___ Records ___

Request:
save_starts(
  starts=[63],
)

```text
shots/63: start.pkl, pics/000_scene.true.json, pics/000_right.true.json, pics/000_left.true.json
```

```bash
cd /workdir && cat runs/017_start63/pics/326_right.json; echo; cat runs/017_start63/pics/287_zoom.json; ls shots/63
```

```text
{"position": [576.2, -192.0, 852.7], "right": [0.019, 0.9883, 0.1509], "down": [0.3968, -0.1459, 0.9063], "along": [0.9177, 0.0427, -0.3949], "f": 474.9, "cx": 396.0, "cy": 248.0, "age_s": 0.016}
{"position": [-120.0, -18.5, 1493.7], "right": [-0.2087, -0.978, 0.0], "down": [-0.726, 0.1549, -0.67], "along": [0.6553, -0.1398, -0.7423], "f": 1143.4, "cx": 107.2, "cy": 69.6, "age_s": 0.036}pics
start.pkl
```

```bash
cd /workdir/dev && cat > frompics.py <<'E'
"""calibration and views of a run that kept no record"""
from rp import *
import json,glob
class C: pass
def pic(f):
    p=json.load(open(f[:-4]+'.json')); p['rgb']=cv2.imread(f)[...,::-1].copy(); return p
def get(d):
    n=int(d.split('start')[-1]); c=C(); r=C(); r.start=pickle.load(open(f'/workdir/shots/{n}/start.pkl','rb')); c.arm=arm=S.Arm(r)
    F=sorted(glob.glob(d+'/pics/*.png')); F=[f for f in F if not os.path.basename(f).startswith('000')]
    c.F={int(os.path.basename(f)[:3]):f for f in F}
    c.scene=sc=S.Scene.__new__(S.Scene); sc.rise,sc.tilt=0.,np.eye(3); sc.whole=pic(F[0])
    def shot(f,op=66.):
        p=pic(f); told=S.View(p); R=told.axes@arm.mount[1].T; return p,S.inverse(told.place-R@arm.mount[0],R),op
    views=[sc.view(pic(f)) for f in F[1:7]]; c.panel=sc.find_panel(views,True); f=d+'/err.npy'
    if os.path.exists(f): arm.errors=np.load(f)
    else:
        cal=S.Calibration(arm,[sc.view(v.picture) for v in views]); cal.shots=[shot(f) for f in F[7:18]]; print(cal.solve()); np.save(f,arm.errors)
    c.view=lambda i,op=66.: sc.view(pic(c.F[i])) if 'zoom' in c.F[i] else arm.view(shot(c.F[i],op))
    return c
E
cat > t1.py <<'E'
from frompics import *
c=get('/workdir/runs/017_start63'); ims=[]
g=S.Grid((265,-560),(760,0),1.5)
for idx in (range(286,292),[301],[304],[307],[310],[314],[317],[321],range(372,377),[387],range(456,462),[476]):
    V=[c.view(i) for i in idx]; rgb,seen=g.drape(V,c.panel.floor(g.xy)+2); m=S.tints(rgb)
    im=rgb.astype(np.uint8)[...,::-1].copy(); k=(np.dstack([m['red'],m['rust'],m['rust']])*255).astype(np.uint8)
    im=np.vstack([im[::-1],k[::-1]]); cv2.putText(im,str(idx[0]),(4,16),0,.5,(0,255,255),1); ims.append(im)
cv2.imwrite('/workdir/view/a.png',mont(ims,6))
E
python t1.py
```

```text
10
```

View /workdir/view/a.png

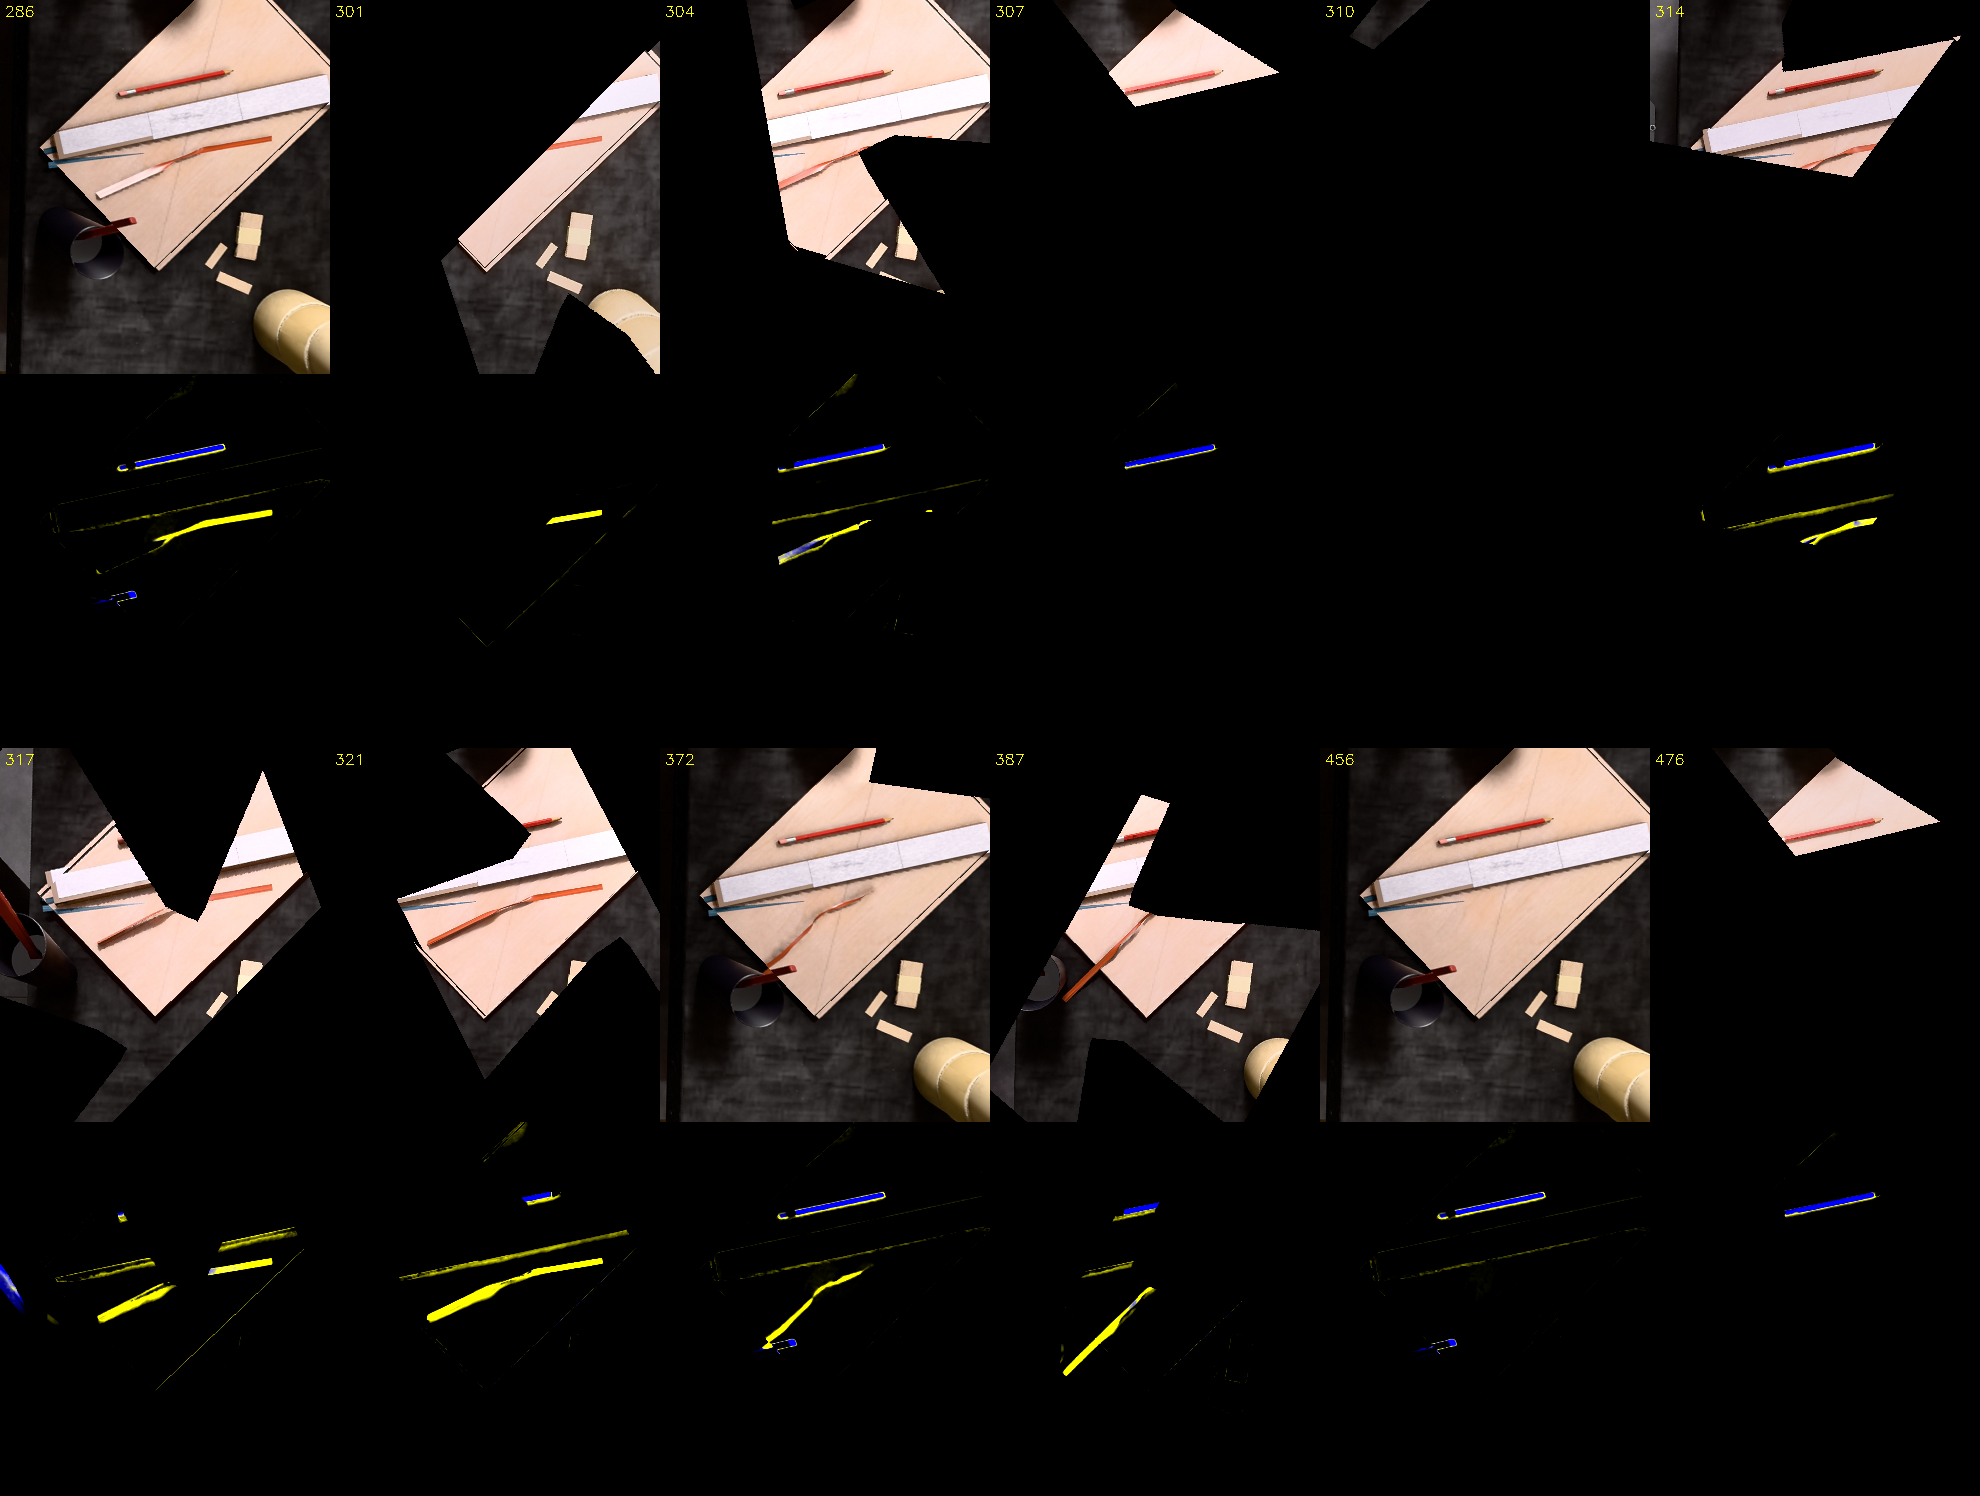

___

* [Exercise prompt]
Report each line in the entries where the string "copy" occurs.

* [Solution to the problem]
    p=json.load(open(f[:-4]+'.json')); p['rgb']=cv2.imread(f)[...,::-1].copy(); return p
    im=rgb.astype(np.uint8)[...,::-1].copy(); k=(np.dstack([m['red'],m['rust'],m['rust']])*255).astype(np.uint8)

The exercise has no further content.